今回紹介したVision Transformerは画像分類のタスクにおいて既存手法と同等以上の分類精度を達成していた。Swin Transformerではさらに、Vision Transformerにいくつかの工夫を施すことで、計算量を抑えつつVision Transformerと同等以上の分類精度を達成している[1]。また、Swin Transformerでは画像分類タスクだけでなく物体検出タスクやセグメンテーションタスクにおいても性能検証が行われている [1]第2回ではSwin Transformerの特徴とVision Transformerからの改良点について紹介する。

  1. *1物体検出にはSwin Transformerの著者らによって公開されているPython実装を用いている。

参考文献

  1. [1]Ze Liu, Yutong Lin, Yue Cao, Han Hu, Yixuan Wei, Zheng Zhang, Stephen Lin and Baining Guo.

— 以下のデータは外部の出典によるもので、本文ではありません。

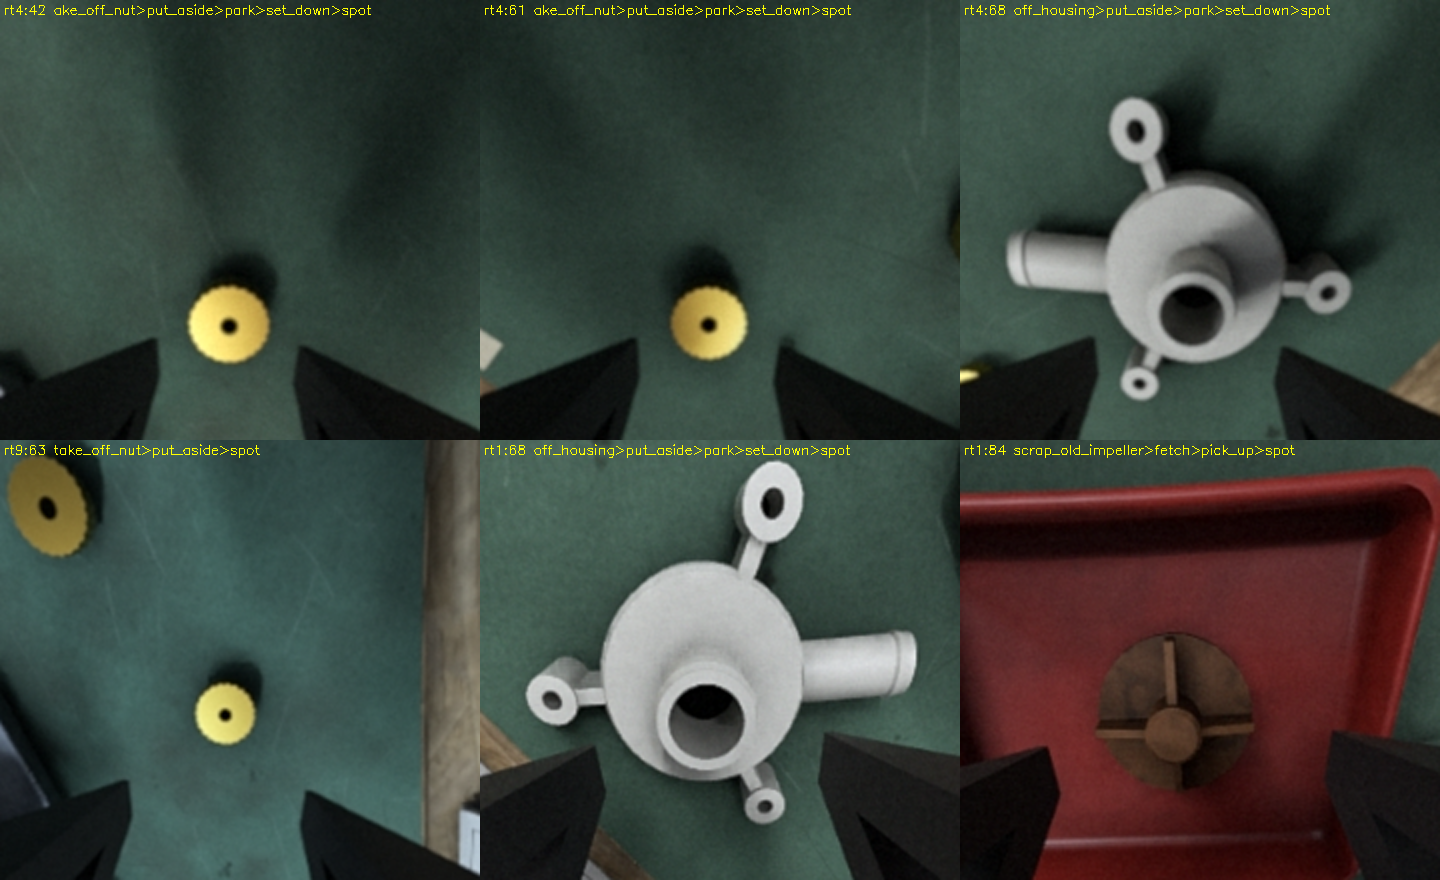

Swin Transformer: Hierarchical Vision Transformer Using Shifted Windows. Proceedings of the IEEE/CVF International Conference on Computer Vision (ICCV), pages 10012-10022, 2021.
  2. [2]Ashish Vaswani, Noam Shazeer, Niki Parmar, Jakob Uszkoreit, Llion Jones, Aidan N. Gomez, Lukasz Kaiser and Illia Polosukhin. Attention Is All You Need. In Advances in Neural Information Processing Systems, pages 5998-6008, 2017.
  3. [3]Alexey Dosovitskiy, Lucas Beyer, Alexander Kolesnikov, Dirk Weissenborn, Xiaohua Zhai, Thomas Unterthiner, Mostafa Dehghani, Matthias Minderer, Georg Heigold, Sylvain Gelly, Jakob Uszkoreit and Neil Houlsby. An image is worth 16x16 words: Transformers for image recognition at scale. In International Conference on Learning Representations, 2021.
  4. [4]Tomas Mikolov, Martin Karafiat, Lukas Burget, Jan "Honza" Cernocky and Sanjeev Khudanpur. Recurrent neural network based language model. In Interspeech, pages 1045-1048, 2010.
  5. [5]Jacob Devlin, Ming-Wei Chang, Kenton Lee and Kristina Toutanova. BERT: Pre-training of Deep Bidirectional Transformers for Language Understanding. arXiv preprint arXiv:1810.04805, 2019.
  6. [6]Tom B. Brown, Benjamin Mann, Nick Ryder, Melanie Subbiah, Jared Kaplan, Prafulla Dhariwal, Arvind Neelakantan, Pranav Shyam, Girish Sastry, Amanda Askell, Sandhini Agarwal, Ariel Herbert-Voss, Gretchen Krueger, Tom Henighan, Rewon Child, Aditya Ramesh, Daniel M. Ziegler, Jeffrey Wu, Clemens Winter, Christopher Hesse, Mark Chen, Eric Sigler, Mateusz Litwin, Scott Gray, Benjamin Chess, Jack Clark, Christopher Berner, Sam McCandlish, Alec Radford, Ilya Sutskever and Dario Amodei. Language Models are Few-Shot Learners. Advances in Neural Information Processing Systems, volume 33, pages 1877-1901, 2020.